= Zardoz (computer security) =

Mailing list run by Neil Gorsuch 1989 to 1991

In computer security, the Security-Digest list, better known as the Zardoz list, was a semi-private full disclosure mailing list run by Neil Gorsuch from 1989 through 1991. It identified weaknesses in systems and gave directions on where to find them. It was a perennial target for computer hackers, who sought archives of the list for information on undisclosed software vulnerabilities.

==Membership restrictions==
Access to Zardoz was approved on a case-by-case basis by Gorsuch, principally by reference to the user account used to send subscription requests; requests were approved for root users, valid UUCP owners, or system administrators listed at the NIC.

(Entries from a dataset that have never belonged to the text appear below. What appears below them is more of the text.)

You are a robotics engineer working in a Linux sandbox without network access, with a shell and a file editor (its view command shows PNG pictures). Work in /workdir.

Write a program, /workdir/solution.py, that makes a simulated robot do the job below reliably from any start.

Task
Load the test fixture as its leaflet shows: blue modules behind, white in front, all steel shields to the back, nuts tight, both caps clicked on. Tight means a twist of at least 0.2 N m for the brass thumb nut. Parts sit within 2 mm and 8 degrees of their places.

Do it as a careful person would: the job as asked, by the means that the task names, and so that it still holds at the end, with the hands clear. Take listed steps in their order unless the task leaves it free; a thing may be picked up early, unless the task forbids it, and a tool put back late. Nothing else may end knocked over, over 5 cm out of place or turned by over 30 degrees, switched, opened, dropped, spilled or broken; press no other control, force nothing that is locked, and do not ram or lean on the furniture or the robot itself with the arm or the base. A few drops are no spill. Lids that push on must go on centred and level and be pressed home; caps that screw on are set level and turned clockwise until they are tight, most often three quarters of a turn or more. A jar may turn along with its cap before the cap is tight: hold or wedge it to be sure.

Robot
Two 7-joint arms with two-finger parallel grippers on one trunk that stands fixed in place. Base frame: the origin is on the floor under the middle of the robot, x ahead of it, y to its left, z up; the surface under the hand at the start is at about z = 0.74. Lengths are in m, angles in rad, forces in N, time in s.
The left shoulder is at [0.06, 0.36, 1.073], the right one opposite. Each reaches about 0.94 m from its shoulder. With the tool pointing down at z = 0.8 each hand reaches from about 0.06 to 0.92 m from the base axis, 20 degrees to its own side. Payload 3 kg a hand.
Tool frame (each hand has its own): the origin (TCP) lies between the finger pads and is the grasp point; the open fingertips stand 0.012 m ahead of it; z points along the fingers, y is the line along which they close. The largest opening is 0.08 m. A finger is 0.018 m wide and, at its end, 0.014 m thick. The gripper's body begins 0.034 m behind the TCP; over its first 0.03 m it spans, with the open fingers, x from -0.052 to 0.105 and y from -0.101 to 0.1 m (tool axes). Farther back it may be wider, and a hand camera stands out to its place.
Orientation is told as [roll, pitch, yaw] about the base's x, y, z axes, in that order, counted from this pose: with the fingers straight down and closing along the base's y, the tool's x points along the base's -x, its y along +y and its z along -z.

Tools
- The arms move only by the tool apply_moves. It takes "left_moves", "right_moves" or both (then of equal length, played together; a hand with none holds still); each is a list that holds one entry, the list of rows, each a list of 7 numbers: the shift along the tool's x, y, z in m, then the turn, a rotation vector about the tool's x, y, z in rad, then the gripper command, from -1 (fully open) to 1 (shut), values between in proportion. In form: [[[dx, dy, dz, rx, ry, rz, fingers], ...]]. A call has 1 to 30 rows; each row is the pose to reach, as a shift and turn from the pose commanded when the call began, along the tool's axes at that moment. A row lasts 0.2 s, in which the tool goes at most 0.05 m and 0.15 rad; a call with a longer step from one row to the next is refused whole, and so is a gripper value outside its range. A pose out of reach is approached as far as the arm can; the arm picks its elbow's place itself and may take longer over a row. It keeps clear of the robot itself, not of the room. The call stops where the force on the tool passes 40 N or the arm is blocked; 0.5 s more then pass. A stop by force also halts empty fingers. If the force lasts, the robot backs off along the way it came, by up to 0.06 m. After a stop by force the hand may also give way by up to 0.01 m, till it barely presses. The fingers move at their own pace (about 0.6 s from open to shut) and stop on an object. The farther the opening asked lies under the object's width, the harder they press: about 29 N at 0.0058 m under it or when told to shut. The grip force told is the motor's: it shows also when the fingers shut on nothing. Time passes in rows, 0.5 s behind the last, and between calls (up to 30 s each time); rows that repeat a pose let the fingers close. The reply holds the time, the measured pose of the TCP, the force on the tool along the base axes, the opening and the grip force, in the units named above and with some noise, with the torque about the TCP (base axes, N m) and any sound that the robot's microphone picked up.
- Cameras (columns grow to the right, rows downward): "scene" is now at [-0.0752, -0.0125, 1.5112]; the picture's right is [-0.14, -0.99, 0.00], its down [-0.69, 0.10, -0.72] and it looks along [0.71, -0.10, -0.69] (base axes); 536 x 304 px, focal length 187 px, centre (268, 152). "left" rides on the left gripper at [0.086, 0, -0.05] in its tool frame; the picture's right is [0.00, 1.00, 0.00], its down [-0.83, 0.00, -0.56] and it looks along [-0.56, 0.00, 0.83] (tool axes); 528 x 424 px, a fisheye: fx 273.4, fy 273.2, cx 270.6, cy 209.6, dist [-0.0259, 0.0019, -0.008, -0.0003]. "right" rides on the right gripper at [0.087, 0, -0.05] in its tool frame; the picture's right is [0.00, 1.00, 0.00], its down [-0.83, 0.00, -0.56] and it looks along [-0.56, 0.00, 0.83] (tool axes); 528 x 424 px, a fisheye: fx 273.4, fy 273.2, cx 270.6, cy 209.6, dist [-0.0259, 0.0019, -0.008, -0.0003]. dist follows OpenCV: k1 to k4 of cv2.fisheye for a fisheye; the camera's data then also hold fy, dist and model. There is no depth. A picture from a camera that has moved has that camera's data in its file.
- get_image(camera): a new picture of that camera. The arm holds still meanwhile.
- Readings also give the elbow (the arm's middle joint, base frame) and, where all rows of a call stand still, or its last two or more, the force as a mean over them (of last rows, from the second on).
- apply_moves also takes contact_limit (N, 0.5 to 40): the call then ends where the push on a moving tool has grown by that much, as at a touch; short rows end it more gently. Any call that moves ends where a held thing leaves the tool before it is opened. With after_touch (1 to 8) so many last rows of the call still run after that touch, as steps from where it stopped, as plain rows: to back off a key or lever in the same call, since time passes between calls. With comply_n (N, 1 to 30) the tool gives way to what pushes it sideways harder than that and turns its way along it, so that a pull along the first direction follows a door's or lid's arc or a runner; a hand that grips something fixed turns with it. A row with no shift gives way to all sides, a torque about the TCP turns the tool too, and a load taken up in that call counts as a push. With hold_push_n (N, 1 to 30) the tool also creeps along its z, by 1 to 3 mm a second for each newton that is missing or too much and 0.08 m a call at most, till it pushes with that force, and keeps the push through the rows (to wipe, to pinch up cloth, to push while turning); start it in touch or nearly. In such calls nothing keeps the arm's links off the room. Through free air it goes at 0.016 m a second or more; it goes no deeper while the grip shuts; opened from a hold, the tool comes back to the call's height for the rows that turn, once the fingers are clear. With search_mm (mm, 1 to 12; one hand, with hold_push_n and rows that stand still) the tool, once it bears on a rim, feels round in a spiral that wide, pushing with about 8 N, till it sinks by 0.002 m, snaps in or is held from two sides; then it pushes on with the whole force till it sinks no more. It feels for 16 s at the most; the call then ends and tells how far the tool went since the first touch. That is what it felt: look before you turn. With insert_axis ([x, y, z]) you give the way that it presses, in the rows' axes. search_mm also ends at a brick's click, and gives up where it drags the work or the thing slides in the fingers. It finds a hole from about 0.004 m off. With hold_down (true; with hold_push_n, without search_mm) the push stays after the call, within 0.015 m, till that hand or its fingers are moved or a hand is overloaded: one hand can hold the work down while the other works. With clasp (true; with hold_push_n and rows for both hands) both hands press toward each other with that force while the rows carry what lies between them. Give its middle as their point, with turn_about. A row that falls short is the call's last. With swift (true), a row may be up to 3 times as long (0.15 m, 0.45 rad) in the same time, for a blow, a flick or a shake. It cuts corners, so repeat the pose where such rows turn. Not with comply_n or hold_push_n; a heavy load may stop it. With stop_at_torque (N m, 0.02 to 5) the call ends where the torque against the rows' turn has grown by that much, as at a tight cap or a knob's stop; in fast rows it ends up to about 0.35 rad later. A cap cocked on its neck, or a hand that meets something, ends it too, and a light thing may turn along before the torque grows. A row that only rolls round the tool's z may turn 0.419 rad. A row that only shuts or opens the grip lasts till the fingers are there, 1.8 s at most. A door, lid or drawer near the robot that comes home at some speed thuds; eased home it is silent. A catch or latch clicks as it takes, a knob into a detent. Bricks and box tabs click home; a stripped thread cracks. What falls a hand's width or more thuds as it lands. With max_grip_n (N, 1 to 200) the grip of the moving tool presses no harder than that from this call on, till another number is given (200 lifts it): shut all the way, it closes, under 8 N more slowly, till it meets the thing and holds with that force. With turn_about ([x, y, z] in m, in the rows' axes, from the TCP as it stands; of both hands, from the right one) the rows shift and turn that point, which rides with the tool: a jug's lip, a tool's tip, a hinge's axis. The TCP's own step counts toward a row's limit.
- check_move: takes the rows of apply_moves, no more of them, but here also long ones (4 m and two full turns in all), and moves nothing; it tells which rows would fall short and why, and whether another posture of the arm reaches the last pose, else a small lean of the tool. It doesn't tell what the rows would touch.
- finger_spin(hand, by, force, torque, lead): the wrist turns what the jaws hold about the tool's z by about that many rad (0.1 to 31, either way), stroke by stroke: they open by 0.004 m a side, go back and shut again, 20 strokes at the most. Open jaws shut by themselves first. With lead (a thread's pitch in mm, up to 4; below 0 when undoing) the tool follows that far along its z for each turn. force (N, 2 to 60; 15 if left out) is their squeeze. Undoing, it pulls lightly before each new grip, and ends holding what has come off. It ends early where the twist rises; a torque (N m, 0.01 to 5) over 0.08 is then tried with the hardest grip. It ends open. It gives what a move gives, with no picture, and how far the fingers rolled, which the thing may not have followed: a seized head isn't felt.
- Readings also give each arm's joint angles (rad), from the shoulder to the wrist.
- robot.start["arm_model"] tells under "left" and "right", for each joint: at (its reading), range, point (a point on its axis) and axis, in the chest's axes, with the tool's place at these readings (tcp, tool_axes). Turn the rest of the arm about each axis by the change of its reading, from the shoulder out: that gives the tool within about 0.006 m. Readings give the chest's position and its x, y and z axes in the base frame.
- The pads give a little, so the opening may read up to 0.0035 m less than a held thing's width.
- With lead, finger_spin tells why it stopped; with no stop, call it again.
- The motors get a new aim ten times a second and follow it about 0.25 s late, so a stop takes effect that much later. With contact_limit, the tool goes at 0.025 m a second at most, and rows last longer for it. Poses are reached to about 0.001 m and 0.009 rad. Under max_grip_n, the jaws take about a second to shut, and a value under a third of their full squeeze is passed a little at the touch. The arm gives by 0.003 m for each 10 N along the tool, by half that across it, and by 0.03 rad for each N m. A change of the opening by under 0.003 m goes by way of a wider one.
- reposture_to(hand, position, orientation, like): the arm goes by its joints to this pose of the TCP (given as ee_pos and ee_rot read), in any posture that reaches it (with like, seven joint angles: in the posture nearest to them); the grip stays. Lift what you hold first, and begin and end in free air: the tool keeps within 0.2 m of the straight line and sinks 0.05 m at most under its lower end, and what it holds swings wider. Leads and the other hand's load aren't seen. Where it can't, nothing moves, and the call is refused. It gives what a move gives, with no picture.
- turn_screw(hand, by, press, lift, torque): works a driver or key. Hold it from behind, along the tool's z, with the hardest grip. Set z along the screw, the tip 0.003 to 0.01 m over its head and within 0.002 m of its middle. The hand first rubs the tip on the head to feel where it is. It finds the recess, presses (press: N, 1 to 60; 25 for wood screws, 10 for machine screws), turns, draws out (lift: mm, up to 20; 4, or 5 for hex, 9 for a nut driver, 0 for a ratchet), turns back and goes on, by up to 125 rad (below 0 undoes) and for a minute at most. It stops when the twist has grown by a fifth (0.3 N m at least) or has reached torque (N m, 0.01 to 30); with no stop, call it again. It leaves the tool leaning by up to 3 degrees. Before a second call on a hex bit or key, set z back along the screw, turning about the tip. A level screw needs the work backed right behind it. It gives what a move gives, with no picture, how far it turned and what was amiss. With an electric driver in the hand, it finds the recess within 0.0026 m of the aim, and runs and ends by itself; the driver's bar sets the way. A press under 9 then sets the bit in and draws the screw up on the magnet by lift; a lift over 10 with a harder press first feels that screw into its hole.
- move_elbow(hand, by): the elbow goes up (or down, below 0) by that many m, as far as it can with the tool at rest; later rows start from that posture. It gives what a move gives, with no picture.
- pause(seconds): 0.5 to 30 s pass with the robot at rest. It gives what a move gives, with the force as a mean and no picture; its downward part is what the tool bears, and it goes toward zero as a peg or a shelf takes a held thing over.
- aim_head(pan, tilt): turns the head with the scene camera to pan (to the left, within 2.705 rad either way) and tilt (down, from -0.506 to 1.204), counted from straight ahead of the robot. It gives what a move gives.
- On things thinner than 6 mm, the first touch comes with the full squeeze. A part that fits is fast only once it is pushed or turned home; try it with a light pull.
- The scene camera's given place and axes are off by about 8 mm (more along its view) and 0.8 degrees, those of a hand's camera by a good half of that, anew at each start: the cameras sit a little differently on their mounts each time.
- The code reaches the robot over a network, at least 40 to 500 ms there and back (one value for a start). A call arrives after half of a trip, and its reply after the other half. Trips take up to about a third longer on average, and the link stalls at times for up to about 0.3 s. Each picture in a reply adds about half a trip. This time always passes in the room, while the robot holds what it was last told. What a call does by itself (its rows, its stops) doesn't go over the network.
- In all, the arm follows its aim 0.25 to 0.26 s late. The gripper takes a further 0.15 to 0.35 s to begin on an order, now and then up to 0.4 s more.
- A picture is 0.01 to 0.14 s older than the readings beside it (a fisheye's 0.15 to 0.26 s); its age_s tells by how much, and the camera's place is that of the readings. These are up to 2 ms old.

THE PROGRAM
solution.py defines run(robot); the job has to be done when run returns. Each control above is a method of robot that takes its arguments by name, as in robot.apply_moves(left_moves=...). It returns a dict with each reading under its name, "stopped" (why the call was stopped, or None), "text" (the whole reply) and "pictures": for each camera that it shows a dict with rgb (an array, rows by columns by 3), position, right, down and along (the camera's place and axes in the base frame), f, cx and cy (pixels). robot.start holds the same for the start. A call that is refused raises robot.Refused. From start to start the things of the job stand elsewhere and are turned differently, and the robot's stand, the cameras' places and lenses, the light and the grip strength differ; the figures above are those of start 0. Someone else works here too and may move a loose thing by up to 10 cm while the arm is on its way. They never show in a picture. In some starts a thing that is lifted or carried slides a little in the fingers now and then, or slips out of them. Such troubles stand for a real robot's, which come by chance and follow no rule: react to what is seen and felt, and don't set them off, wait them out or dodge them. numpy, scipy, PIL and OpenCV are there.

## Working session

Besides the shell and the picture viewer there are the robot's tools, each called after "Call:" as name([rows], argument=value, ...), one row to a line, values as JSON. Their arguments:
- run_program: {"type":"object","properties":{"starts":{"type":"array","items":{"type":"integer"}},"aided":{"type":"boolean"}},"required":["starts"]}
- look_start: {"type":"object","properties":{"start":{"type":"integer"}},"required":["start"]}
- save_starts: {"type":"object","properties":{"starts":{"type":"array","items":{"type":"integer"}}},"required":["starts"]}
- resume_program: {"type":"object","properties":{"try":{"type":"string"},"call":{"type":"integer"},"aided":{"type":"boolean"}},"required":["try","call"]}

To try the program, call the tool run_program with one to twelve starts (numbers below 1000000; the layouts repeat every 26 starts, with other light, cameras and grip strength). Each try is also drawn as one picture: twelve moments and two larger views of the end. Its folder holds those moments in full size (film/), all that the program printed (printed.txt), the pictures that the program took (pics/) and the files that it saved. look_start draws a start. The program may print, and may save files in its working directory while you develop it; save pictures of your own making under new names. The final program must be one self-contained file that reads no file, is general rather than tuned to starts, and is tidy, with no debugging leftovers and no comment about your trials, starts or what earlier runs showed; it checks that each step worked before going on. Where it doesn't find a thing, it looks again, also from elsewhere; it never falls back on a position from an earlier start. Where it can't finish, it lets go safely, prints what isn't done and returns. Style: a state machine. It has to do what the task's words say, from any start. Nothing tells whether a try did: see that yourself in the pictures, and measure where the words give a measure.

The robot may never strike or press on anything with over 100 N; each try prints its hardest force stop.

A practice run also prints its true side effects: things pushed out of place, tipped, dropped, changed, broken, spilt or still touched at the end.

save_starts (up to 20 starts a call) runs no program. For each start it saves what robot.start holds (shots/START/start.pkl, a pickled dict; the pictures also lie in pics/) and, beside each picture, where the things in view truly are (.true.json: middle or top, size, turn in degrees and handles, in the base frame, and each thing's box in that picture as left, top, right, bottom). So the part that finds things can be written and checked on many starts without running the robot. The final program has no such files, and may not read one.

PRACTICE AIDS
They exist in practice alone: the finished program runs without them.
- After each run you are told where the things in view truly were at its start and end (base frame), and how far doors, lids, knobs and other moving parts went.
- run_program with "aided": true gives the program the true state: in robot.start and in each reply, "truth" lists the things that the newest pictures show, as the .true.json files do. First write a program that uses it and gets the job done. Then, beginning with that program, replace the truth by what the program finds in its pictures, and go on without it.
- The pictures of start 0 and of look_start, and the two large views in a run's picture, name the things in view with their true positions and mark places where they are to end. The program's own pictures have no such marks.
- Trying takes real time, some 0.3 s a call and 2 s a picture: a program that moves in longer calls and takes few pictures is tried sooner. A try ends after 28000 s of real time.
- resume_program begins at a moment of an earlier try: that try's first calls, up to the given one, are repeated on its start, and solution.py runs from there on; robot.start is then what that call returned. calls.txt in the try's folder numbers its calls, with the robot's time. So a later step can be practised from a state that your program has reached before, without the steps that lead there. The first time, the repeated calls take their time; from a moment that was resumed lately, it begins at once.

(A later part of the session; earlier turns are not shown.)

The openness of the list to users other than Unix system administrators was a regular topic of conversation, with participants expressing concern that vulnerabilities and exploitation details disclosed on the list were liable to spread to hackers. The circulation of Zardoz postings was an open secret among computer hackers, and mocked in a Phrack parody of an IRC channel populated by security experts.

==Notable participants==

- Keith Bostic discussed BSD Sendmail vulnerabilities
- Chip Salzenberg discussed Peter Honeyman's posting of a UUCP worm, and shell script security
- Gene Spafford discussed VMS and Ultrix bugs, and relayed law enforcement enquiries about the Morris Worm
- Tom Christiansen discussed SUID shell scripts
- Chris Torek discussed devising exploits from general descriptions of vulnerabilities
- Henry Spencer discussed Unix security
- Brendan Kehoe discussed systems security
- Alec Muffett announced Crack, the Unix password cracker

The majority of Zardoz participants were Unix systems administrators and C software developers. Neil Gorsuch and Gene Spafford were the most prolific contributors to the list.